Don't override the core code
if you must change the behaviour of the core code, use an Observer rather than Rewrite/Override
if you absolutely must Override, always call parent::whatever()
For example, if you create a <module>.xml layout file in your theme (app/design/frontend/default/<theme>/layout), you could use the following code:
<catalog_product_view>
<reference name="content">
<block type="module/block" name"my_block_name_here" template="module/test.phtml"/>
</reference>
</catalog_product_view>
You would then need to use a getChildHtml('my_block_name_here'); call within your phtml to position the block.
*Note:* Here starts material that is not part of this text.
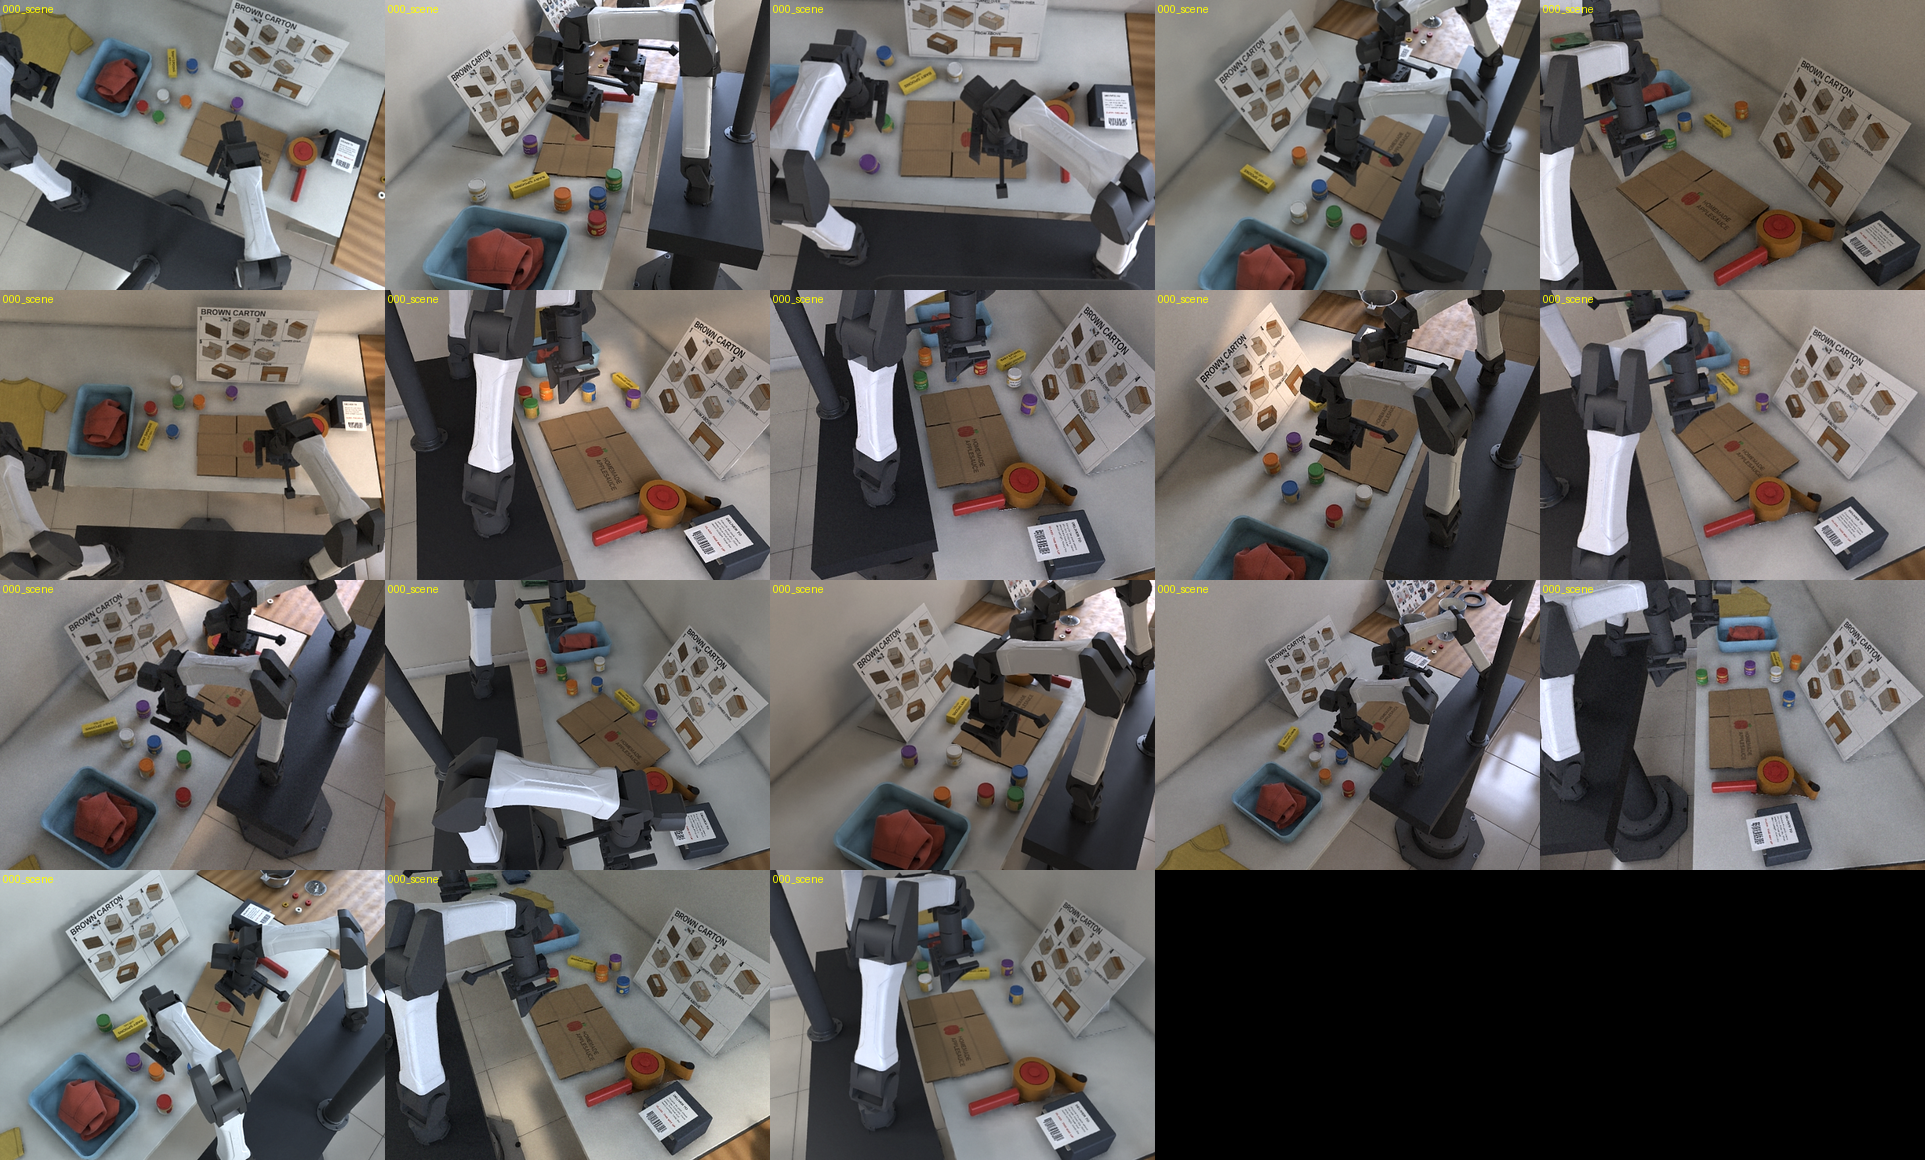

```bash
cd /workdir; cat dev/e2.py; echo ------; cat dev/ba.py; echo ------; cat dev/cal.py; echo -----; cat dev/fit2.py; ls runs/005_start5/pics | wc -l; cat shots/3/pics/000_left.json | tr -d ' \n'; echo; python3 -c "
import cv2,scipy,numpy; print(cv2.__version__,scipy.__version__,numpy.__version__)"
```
So unless there is other functionality happening inside your _prepareLayout, there's no need to override the core, or even to override the default catalog.xml.
EDIT (small edit above)
So now in your Block (I would recommend that you call it Namespace_Module_Block_Product_Customattributes or something like that), you are not overriding the core Product_View block, but merely processing your logic for what html widgets to use to render your custom attributes. Leave the rest of the tier prices, add to cart, other generic product block code, etc to Magento to work out.
If you are worried about the upgrade path for your module's users, you should definitely NOT be overriding core code. Use the configuration approach and very selectively introduce code that "plays nice" with the system rather than try to boss it around with overrides.
I took a look at a stock Magento install of CE 1.4.1, and unmodified the _prepareLayout method is called six times when loading the URL
http://magento.example.com/catalog/product/view/id/46
That's because the class is instantiated six times. So that's the correct behavior.
As for the vanishing element, I can'y say for sure, but your override to _prepareLayout doesn't appear to either
Do the same things as Mage_Catalog_Block_Product_View::_prepareLayout
Call parent::_prepareLayout();
When you override a class in a Magento you're replacing an existing class with your own. If you change a method, you're responsible for that old code being run.
It's not clear what you're trying to accomplish here. You should consider breaking your problem down into smaller problems, and then posting one (or more) "I tried X, expected Y, and got Z" type questions. As written no one's going to be able to answer your question.